Saturday, December 11, 2021

Norman Podhoretz Is Right About Trump

I'll take 'Sentences You Never Thought You'd Write' for 2000, Alex...:
   “I was, to begin with, anti-anti-Trump,” he says. “I was not crazy about the guy. I had never met him, and still I’ve never met him. But I thought the animosity against him was way out of proportion and, on the right, a big mistake. I went from anti-anti-Trump to pro-Trump. . . . I still think—and it’s been the same fight going on in my lifetime since, I would say, 1965—I still think there’s only one question: Is America good or bad?
   He pauses, leans back in his sofa chair, and restates the formulation. “A force for good in the world—or not?”
   Mr. Podhoretz was only 30 when he became editor of Commentary, then a magazine of the left. Over the next several years he began to reject the Marxian attitude of his fellow New York intellectuals. “I broke with the left mainly because of its anti-Americanism. When you’re hanging around with people, you hear things they don’t say in public. I knew what they thought, what they didn’t say except in private. And what they thought was horrendous to me.” Each of his four autobiographical books...is in some way an account of his estrangement from the left as a consequence of its refusal, as he saw it, to embrace the U.S., its history and its culture.
   ...He takes bold positions, expresses them fluently, and hits hard. So his description of conservative voters as “troops” didn’t surprise me. “It’s a war, in my view,” Mr. Podhoretz says. “Many people are reluctant to see it in those terms. I mean, people say it’s a lot like 1858 and so on, but I don’t see it as a prelude to a civil war and 600,000 Americans dead. That’s not my meaning. But spiritually it’s a war.”
   The term “culture war” has been thrown around for 30 years, but Mr. Podhoretz takes the martial metaphor seriously: “We’re in a war, and it’s a war to the death. Now they actually admit it. They used to pretend. Not anymore. ‘Dissent’ was the real patriotism—so being against America meant you were for America, if you remember all that. Now they’re happy to say what they think.”

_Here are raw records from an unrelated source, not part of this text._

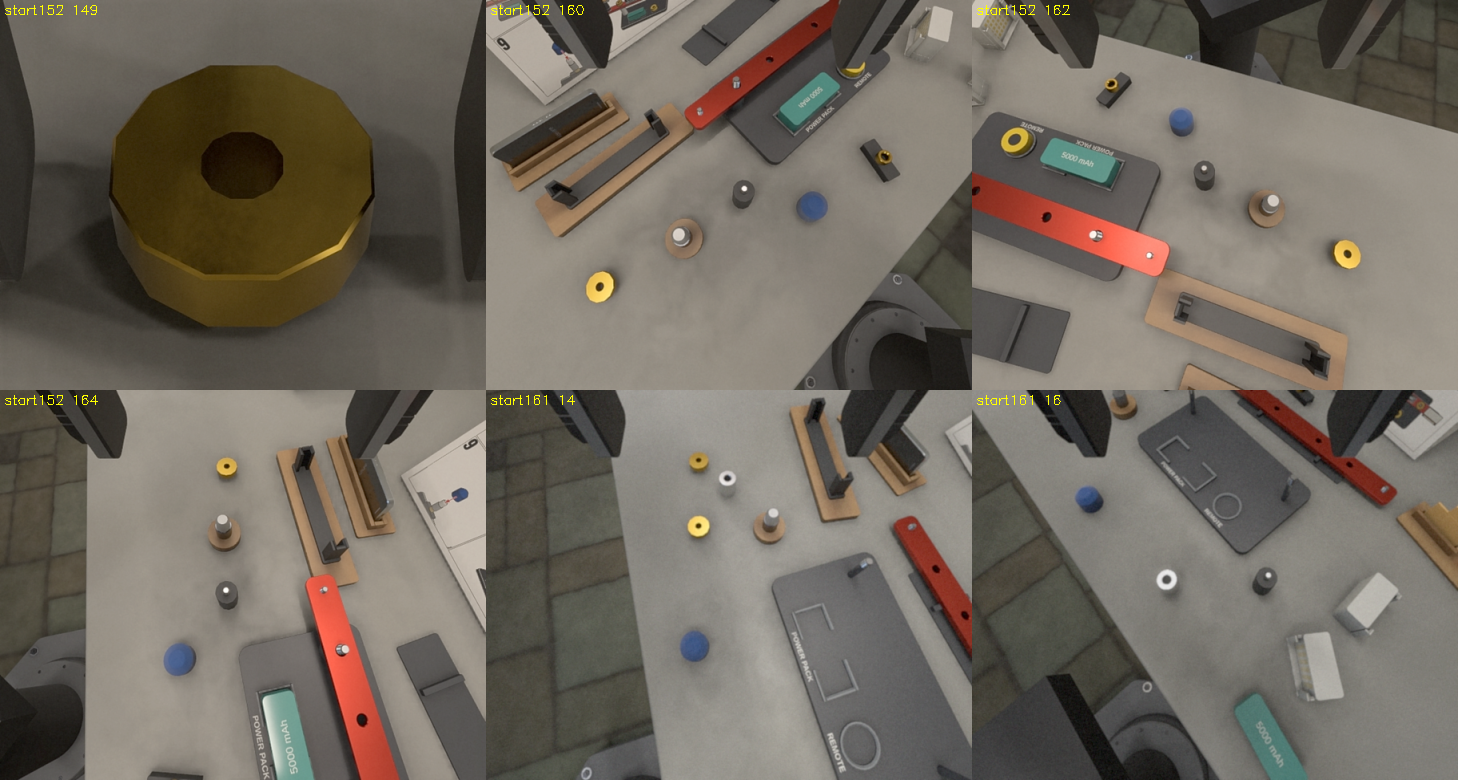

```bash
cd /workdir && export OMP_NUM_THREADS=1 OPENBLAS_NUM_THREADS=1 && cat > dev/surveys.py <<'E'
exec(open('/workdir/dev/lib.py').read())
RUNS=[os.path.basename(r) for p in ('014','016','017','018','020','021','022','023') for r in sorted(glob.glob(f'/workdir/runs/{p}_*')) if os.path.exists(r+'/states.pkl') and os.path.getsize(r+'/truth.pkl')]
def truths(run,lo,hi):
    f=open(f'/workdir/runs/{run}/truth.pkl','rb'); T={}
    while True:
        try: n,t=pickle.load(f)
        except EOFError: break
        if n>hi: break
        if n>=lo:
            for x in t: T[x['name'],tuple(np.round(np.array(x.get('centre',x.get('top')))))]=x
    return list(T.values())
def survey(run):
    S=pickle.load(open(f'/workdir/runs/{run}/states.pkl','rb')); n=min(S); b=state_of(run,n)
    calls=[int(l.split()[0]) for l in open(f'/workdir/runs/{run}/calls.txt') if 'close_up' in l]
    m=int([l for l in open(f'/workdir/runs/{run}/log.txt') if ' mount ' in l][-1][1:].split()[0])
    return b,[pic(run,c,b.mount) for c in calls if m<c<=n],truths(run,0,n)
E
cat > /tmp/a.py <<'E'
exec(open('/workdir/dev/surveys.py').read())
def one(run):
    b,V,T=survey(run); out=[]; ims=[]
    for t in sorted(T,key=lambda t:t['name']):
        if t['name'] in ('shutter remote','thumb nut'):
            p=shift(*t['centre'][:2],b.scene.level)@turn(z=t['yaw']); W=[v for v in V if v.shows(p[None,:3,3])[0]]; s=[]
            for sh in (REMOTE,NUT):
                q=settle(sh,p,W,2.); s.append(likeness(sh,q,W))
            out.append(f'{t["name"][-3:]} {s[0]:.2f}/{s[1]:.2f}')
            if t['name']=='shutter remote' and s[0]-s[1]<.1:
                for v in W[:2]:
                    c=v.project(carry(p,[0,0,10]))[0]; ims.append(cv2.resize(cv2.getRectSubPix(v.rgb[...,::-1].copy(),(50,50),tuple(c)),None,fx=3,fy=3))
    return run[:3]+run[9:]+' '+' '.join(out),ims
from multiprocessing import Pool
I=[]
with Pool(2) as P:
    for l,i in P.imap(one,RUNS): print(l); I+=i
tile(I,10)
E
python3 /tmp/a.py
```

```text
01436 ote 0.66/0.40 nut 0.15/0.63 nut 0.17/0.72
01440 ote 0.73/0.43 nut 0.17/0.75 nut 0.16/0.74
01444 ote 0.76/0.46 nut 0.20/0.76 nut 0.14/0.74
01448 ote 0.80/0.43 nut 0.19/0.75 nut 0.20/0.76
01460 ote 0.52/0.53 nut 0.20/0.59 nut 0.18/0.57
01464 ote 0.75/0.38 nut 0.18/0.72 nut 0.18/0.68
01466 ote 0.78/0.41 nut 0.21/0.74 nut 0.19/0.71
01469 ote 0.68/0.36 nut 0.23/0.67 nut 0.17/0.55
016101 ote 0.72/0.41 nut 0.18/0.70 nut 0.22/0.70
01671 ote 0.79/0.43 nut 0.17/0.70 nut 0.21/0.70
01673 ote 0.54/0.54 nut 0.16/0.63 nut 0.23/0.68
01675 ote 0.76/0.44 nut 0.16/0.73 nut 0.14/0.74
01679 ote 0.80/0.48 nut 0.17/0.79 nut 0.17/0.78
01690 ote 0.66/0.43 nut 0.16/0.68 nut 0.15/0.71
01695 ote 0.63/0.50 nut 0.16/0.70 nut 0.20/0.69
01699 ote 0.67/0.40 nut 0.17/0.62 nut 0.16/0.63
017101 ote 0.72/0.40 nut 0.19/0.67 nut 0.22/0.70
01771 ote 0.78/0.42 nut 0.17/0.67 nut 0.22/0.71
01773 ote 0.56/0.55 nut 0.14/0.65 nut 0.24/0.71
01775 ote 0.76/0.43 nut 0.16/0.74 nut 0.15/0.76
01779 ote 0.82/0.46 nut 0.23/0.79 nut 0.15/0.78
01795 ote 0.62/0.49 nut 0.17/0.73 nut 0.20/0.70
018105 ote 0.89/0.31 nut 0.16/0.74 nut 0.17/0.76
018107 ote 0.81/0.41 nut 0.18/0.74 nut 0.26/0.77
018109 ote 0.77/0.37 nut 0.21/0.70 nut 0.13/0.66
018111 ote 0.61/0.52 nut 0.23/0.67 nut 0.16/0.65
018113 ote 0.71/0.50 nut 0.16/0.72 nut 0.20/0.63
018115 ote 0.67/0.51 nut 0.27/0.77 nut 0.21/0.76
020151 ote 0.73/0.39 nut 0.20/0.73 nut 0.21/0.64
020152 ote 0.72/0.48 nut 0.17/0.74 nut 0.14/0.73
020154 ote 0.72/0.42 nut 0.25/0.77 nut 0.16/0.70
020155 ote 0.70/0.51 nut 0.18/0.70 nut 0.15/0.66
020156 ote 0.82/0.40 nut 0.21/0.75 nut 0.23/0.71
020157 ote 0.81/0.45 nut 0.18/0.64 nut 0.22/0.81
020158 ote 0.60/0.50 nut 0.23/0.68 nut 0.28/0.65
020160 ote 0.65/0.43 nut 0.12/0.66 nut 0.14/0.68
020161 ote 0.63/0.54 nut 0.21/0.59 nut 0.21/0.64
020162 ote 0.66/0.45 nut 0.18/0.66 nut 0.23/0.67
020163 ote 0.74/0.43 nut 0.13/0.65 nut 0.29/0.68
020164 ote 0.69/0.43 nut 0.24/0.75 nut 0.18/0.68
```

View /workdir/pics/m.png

   The left wants to win, he says, but “I’m not sure anymore what our side wants. The right, as I used to understand it, no longer exists. So you’ve got one very clear side, and one very muddled side.”
   Would it be accurate to say that the right’s muddled state consists in a division between those who understand that we’re in a war and those who don’t? A sizeable contingent of the right, such as it is, still believes that solid reporting, thorough scholarship and careful argumentation will win the respect of their ideological adversaries on the basis of fairness and merit. Is that way of thinking a failure to understand the nature of the conflict?
   “I think so,” Mr. Podhoretz says. “And I think Trump was the only guy who understood the situation in those terms, whether by instinct or whatever.
   ...
   Here Mr. Podhoretz laughs. “Look,” he says, “Trump is a type of person . . . there’s a wonderful Yiddish slang word: bulvan. A bully, doesn’t care, crashes through. Trump’s bad side is a necessary accompaniment to his good side.”
   ...
   Mr. Trump’s behavior after the 2020 election notwithstanding, Mr. Podhoretz has no apologies. “Maybe Trump’s outlived his usefulness, I don’t know,” Mr. Podhoretz says. “And the way he gave away Georgia”—he means the two Jan. 5 runoff elections that cost the Republicans the Senate majority—“was pretty hard to forgive. But if I thought he could win, I wouldn’t hesitate to vote for him.”
   Mr. Podhoretz keeps returning to the theme of war, a war made necessary, in his view, by the anti-Americanism of the political left. Is the hatred of America worse than it used to be? “Unquestionably,” he says. “The left of the 1930s, which was the first time it had significant power and influence, was anti-American to begin with. But it had an alternative—the Soviet Union.” The U.S.S.R. turned out to be a disappointment when it allied with Hitler in 1939, although some on the left never gave up on Russian communism. “Then, after the war, especially in the 1960s and later, they had a series of alternatives—Cuba one week, Mao’s China the next, or Nicaragua, or North Vietnam, or whatever.” The left liked Sweden for a while, he laughs, but Sweden has a market economy. “And”—he laughs again—“somebody found out about the suicide rate.”
   But now, he notes, there’s no alternative, no pretense that some other place does things better. “This ‘woke’ business—critical race theory, Black Lives Matter, all of it—is just pure anti-American hatred. And I think [its proponents] would admit that. Which is why I keep saying it’s a war. If you don’t understand that, you don’t know what the hell is going on.”
   What about the claim that the war is over, and the right lost? Mr. Podhoretz points out that things were pretty bad for conservatives in the late 1970s, but the reaction was explosive. Magazines like Commentary, he thinks, changed the way intellectuals and academics thought about welfare and foreign policy: “People used to accuse me of being self-important when I said this, but the change in the political culture that the neoconservative movement helped to foster was a necessary precondition for the election of Ronald Reagan.”
   That can happen again? “It could.”